Segundo José Ignacio Hosio, o relatório final da defesa tentou refutar este “depoimento constantemente manipulado pela acusação”. Entre elas, a mais repetida: apagar o histórico de comunicações do Procurador-Geral da República, o que, como garantem tanto ele como os seus representantes legais, era uma prática mensal por razões de segurança antes mesmo de ser aberta uma investigação contra ele.

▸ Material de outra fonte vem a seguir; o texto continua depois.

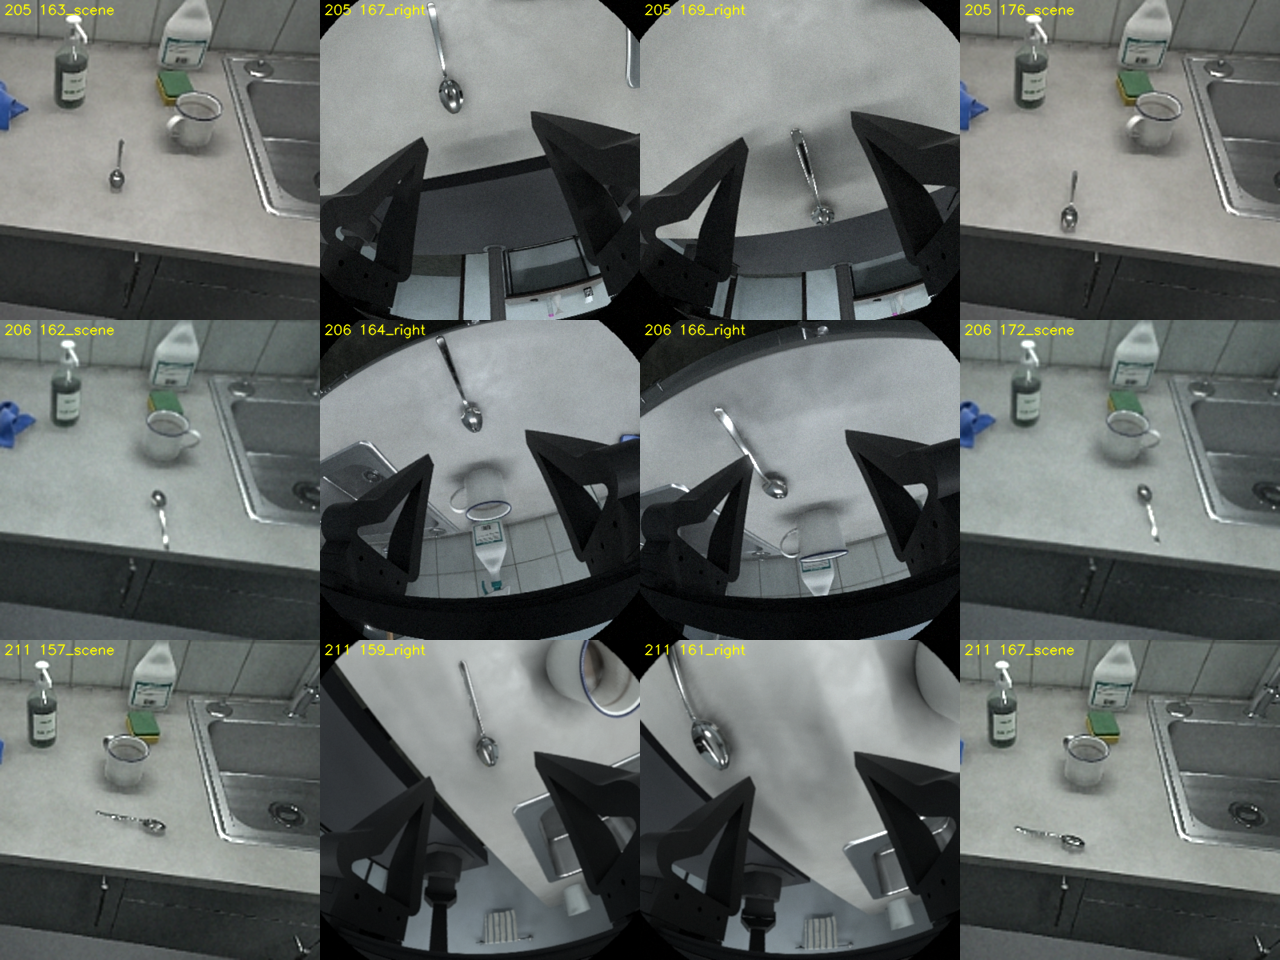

Tanto Osio quanto o vice-procurador do Tribunal Superior, Angeles Sánchez Conde, negam qualquer conversa sobre a revelação de segredos. Eles observaram que o vazamento de informações não é mais segredo. Para isso, recorreram ao depoimento de seis jornalistas de quatro meios de comunicação diferentes que afirmaram ter conhecimento da confissão de González Amador antes da Cadena SER detalhar pela primeira vez as citações do “polêmico documento”. Mesmo que o tribunal rejeite este argumento, acrescentou Osio, Garcia Ortiz não pode ser considerado a única fonte possível de fuga de informação. O “famoso email” em nome do procurador Conde esteve disponível durante vários dias a centenas de pessoas através de endereços de email gerais e de declarações do Ministério Público e do Ministério Público, sublinhou a defesa. As ações do Procurador-Geral, concluiu Osio, visavam apenas refutar a comitiva de Ayuso depois que ele atribuiu “conduta cautelosa” ao Ministério do Estado.
No ano e meio desde a abertura do caso, houve Elemento Guadiana. A peça que aparece e desaparece dependendo do momento é uma nota divulgada pelo Ministério Público em 14 de março de 2024, que, entre outras coisas, informa a confissão de crimes de Gonzalez Amador. A declaração foi considerada crime quando o Supremo Tribunal de Madrid remeteu o caso ao Supremo Tribunal. Por outro lado, rejeitou a existência de processo criminal e fez uma mudança: ordenou uma investigação sobre Garcia Ortiz devido ao vazamento do e-mail.
No entanto, esta nota foi uma parte importante do caso da acusação, embora estivesse ligada ao resto dos factos. Isso ajudou Gabriel Rodriguez-Ramos, advogado de Gonzalez Amador, a argumentar que Garcia Ortiz vazou o e-mail para abrir caminho para a declaração e incluir uma referência a confissões de crimes. O objetivo final, segundo o advogado, era preparar uma “justificativa institucional para a culpa”.
Uma parte significativa da divulgação das alegações teve como objetivo reduzir a credibilidade dos jornalistas da SER. Eldiario.es e El Pais, que, sem revelar as fontes, afirmou que a informação não provinha de García Ortiz. Rodriguez-Ramos reconheceu o direito dos jornalistas a beneficiarem do sigilo profissional – mas não outro procurador, Juan Antonio Fargo, um advogado extravagante da associação profissional independente de procuradores de minorias – mas sublinhou que isso prejudicava o valor das suas reivindicações.
Citando códigos legais e literatura jurídica, os promotores apoiaram-se fortemente em considerações políticas para acusar García Ortiz de agir “em aliança com o governo”. Leis, política e jornalismo: um coquetel que o Supremo Tribunal terá que decidir.